The ink is dry on another Archtop Fiber deal as the service provider has finalized its acquisition of Hancock Telephone Company.
Based in Hancock, New York, Hancock Telephone Company has served nearly 2,000 customers in the state’s Delaware County and northeastern Pennsylvania for more than 100 years. The company’s long-time owners, the Wrighter family, recently upgraded from copper to fiber using a G-PON architecture with Adtran as their platform.
“Since our Archtop build schema is following these same basic building blocks, the only upgrade in the near term will be to the cards and [customer premise equipment], allowing us to deploy 8-gig service,” said Jeff DeMond, Chairman and CEO of Archtop Fiber.
Selling the family-owned telecom provider was not a decision made lightly, Hancock Telephone President Rob Wrighter said in a statement, but he added that as a part of Archtop the company will now be able to extend its reach into Sullivan County and “farther into Pennsylvania.”
Archtop has already been awarded funding by two counties within Hancock’s footprint to complete some edge-out construction, and recently applied for nearly $20 million in funding through the PA Broadband Development Authority. It also recently submitted applications in Pennsylvania to construct a fiber-to-the-home (FTTH) expansion in Wayne County, where Hancock currently serves.
The Hancock deal follows the closure of Archtop’s acquisition of New York-based GTel. These acquisitions are part of Archtop’s strategy to bring 100% fiber multi-gig Internet to underserved communities in New York’s Hudson Valley and beyond.
Like Hancock, GTel had already been converted to G-PON and will require “little by way of conversion beyond upgrading to XGS-PON multi-gig capability,” DeMond told Fierce Telecom. Additionally, he said “an aggressive edge-out plan” is currently underway to add several thousand passings in Columbia County and intersect with Archtop’s greenfield build in Hudson, New York.

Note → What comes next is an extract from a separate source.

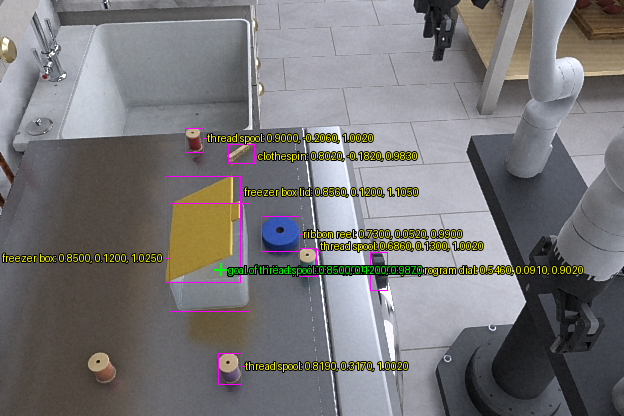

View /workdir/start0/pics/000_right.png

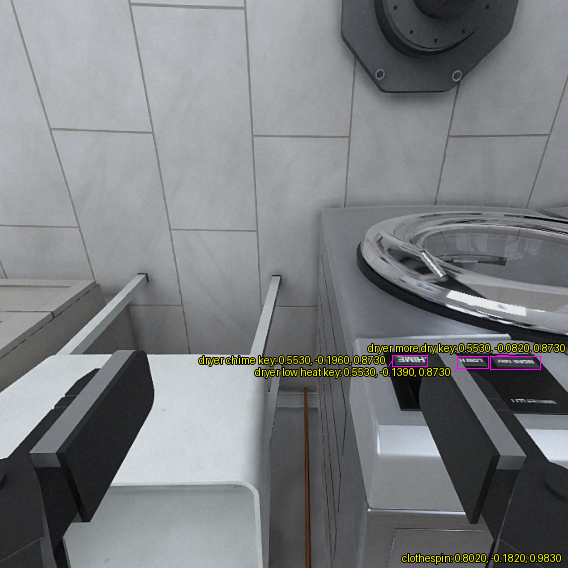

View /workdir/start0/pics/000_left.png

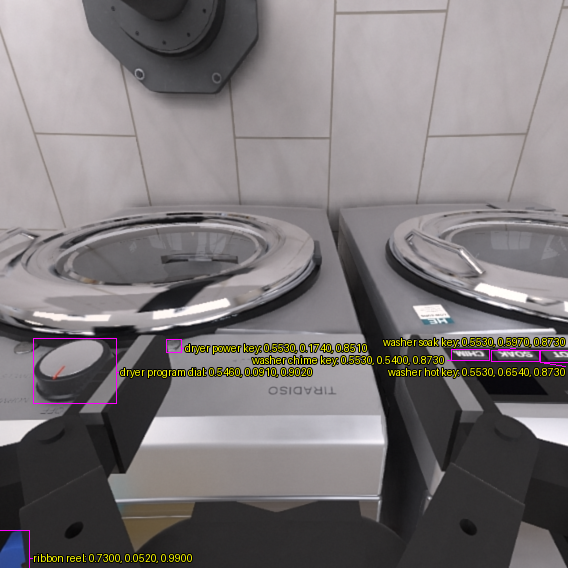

Both of Archtop’s completed acquisitions participated in the NY Broadband grant program and completed their required buildout obligations in time, according to DeMond. Archtop, as required by the program, will maintain any outstanding obligations through the end of the five-year term determined by the Empire State Development Corporation.
Archtop's acquisition efforts likely won't stop here. In May, it also announced an agreement with Momentum Telecom to purchase its New York-based Warwick Valley Telephone Co, though the deal is still pending regulatory approval.
Archtop is targeting a total of 500,000 XGS-PON passings in New York’s Hudson Valley over the next several years. A first phase of Archtop’s greenfield buildout announced earlier this year included approximately 2,300 miles of construction to well over 120,000 individual locations.
DeMond said that buildout is “well underway with the core network lit and distribution fiber presently being permitted and constructed according to plan.”
In addition to serving markets in New York and Pennsylvania, Archtop has also indicated it is interested in expanding to Massachusetts.
**10/3/23 Update: An earlier version of this article attributed comments to an "Archtop Fiber representative," who the company later clarified is CEO Jeff DeMond.